Should Chemical Names for Livestock Feed Amino Acids Be Updated?

Official title: Share your thoughts: Proposed modified livestock feed ingredient –L-lysine, L-lysine monohydrochloride and L-lysine solution

Closed Regulations & Permits Agriculture & Food
The Canadian Food Inspection Agency updated the official chemical names for three amino acid feed ingredients: L-lysine, L-lysine monohydrochloride, and L-lysine solution. The old name (alpha epsilon-diaminocaproic acid) was outdated. The new name ((2S)-2,6-diaminohexanoic acid) reflects current scientific conventions. Nothing about the ingredients themselves changed—just the paperwork.

Why This Matters

This one's pretty technical. Unless you manufacture livestock feed or import feed ingredients, it won't affect your daily life. The amino acid L-lysine helps animals grow—it's already in feed. This just updates the official chemical name on labels.

What Could Change

Feed ingredient labels will show the updated chemical name. Manufacturers may need to update their labelling.
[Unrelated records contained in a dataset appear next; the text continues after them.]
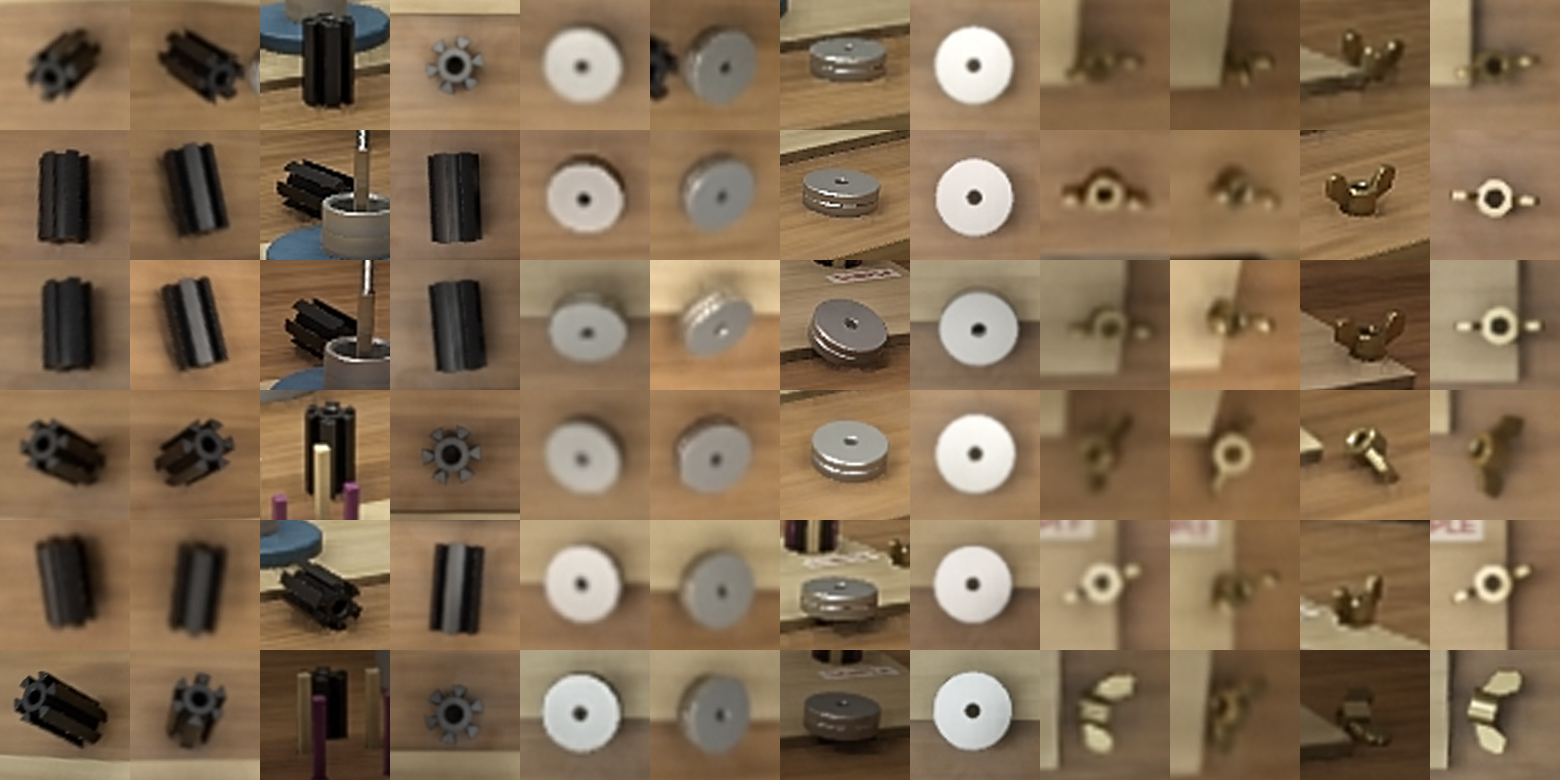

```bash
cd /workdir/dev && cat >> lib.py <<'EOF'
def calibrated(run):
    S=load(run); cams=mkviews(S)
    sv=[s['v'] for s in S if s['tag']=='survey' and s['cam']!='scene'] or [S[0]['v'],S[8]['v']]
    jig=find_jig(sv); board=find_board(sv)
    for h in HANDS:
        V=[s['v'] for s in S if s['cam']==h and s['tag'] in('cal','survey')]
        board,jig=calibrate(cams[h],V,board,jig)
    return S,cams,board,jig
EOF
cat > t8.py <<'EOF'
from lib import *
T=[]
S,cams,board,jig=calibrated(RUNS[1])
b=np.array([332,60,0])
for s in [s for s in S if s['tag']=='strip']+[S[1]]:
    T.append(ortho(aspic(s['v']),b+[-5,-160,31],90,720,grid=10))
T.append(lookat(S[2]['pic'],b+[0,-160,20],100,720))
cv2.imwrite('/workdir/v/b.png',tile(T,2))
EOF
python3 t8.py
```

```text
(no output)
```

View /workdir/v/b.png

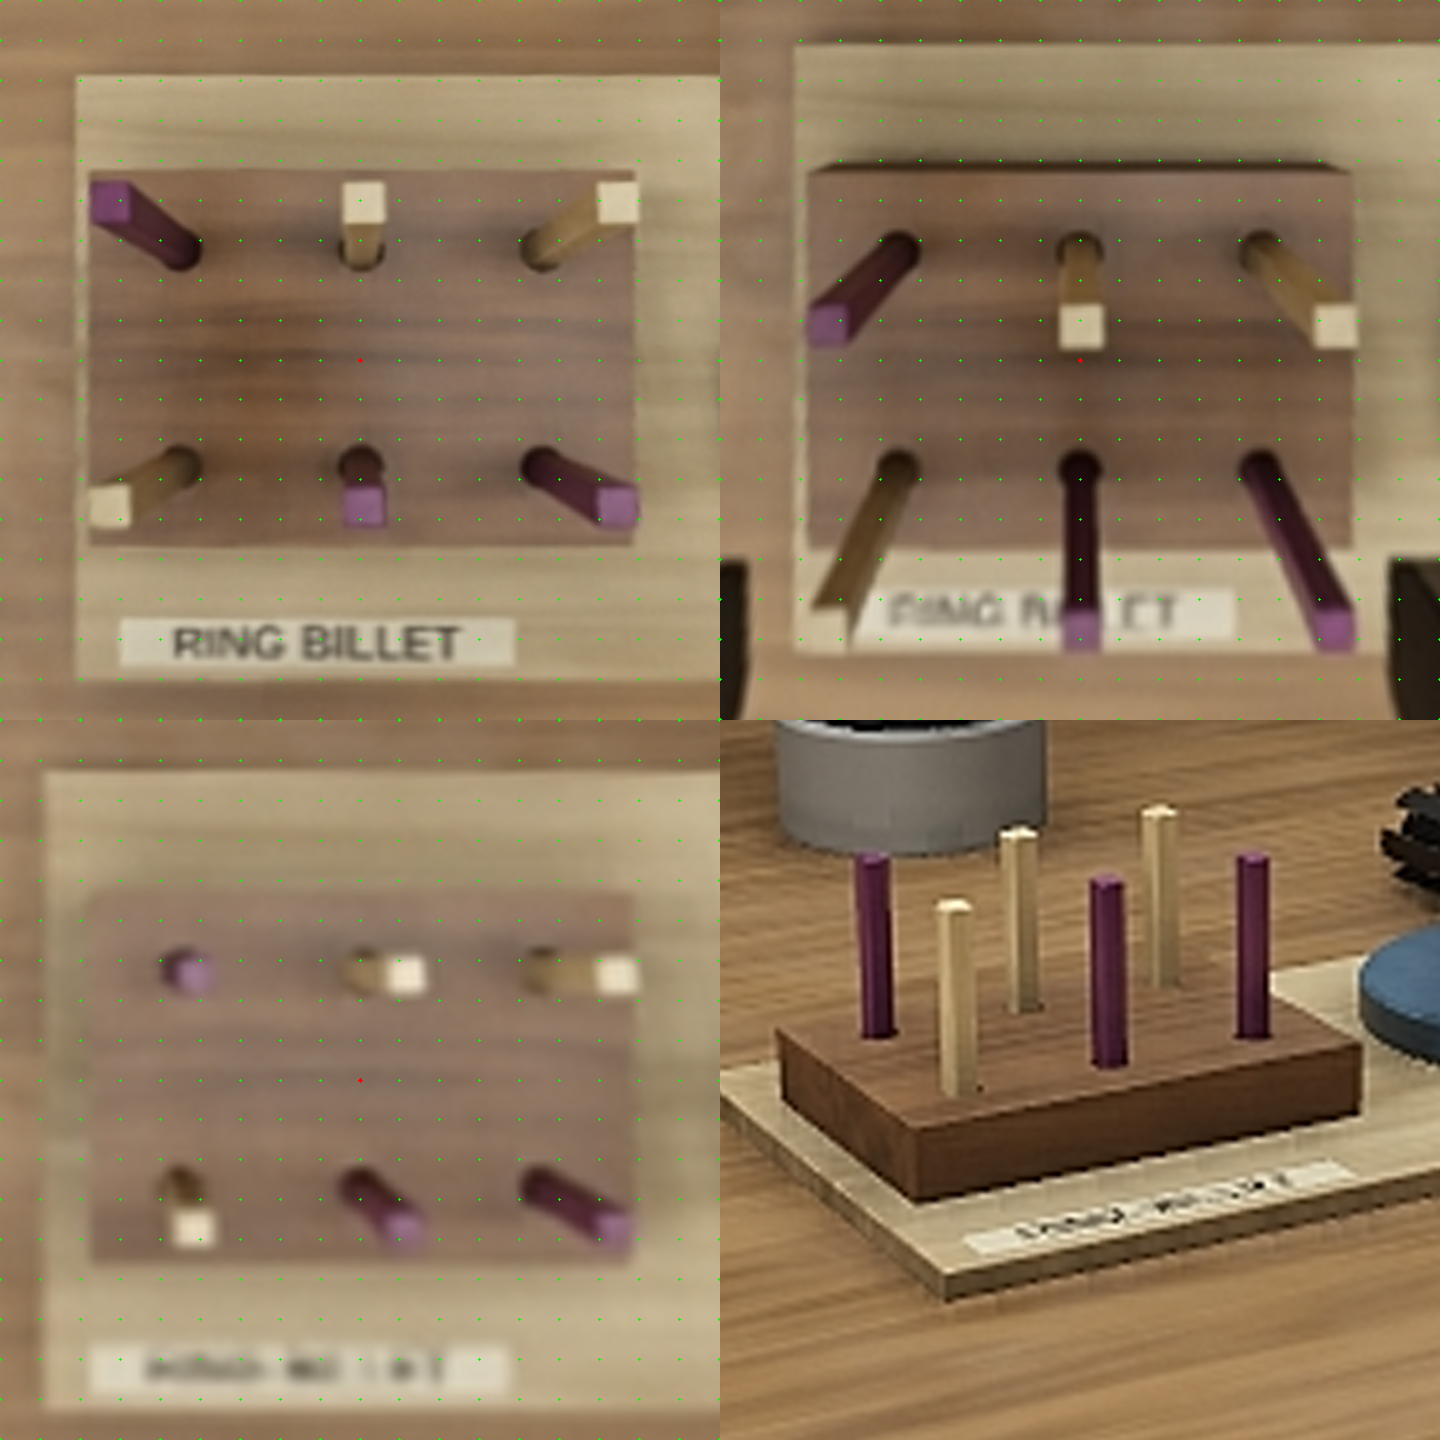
L-lysine monohydrochloride now requires an additional label guarantee to match new fermentation-based products.

Key Issues

  • Should the chemical name be updated from alpha epsilon-diaminocaproic acid to (2S)-2,6-diaminohexanoic acid?
  • Should L-lysine monohydrochloride require an additional label guarantee for L-lysine content?

How to Participate

  1. The consultation ran from July 9 to August 8, 2025. Feedback could be submitted by email to cfia.afp-paa.acia@inspection.gc.ca.

What Happened

The consultation has closed. CFIA will review all comments received. If no significant scientifically valid concerns are raised, the amended descriptions will be finalized. If significant concerns are raised, additional evaluation will occur and a 'what we heard' report will be published.